それだけで、鉄は豆腐のように切れる。それだけで、人の未来を断つ事ができる。
「どうぞ」
目を開けると、距離を取り終えた縁が開始の合図をする。
どうやら完全に受身のようだが、そこまで舐められるとさすがに悔しい物がある。
剣への干渉は三割程に留め、当てる事を優先する。もう自分の体の一部であるフェイズ2の領域を使い、スピードに重点を置き強化する。
「当てるぞ、縁。……怪我すんなよ」
「大丈夫です。当たりませんから」
「こ、このやろ……。いくぞ!!」
自分の言葉を合図に駆け出し、縁と10m程の距離を秒未満でゼロにする。
両手で構えていた剣を、突進したスピードを載せて、縁の額に向け突き出す。
瞬発力を強化して繰り出された刺突の剣速は、常人になら痛みを感じる暇もなく死を与えるだろう。その殺傷力を迷いなく縁に向けるという暴挙を犯す。
でも、これでいい。いや、こんな物では足りない。こんなスピードで、縁には届かない。
「く……」
予想通り回避されていた。そして完全に見切られている。縁は横に避けず縦に避けていた。

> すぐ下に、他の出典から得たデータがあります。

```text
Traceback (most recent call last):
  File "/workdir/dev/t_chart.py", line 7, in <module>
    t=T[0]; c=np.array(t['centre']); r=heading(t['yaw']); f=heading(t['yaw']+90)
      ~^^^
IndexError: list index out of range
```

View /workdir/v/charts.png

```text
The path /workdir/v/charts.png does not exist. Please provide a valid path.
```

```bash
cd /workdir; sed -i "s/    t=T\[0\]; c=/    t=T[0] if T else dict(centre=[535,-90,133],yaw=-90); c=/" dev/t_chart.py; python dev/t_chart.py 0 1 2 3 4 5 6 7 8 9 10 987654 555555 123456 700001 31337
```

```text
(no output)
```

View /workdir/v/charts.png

剣での突きを、最小限のステップとスウェーバックで避けるという、高難度な回避を縁は選択していた。それに加え、刃先と額との距離はミリ単位の正確さを見せている。その僅かな空間は縁が意図的に作った物であり、俺との力量差を如実に物語っている。決して惜しいなどという感情は湧いてこなかった。
だが突き出した刃先には微かな手応えがあった。恐らく縁の前髪なんだろう。しかし今の俺の干渉では、この鋭利な刃でも縁の前髪を切る事すら出来ていなかった。
いや、もしかすると縁は髪すらも避けて、その後にわざと髪で剣を触ったのかもしれない。もしそうなら、恐るべき空間把握能力だ。
「このっ!」
瞬き程の時間の一攻防で、既に敗北感で満たされた俺は、声を出して自分を奮い立たせる。
剣の干渉もそっちのけで、当てる事に全ての領域を使う。多分、このまま当たっても折れるのは剣になりそうな気がするが、この敗北感を払拭するにはまず当てないと始まらない。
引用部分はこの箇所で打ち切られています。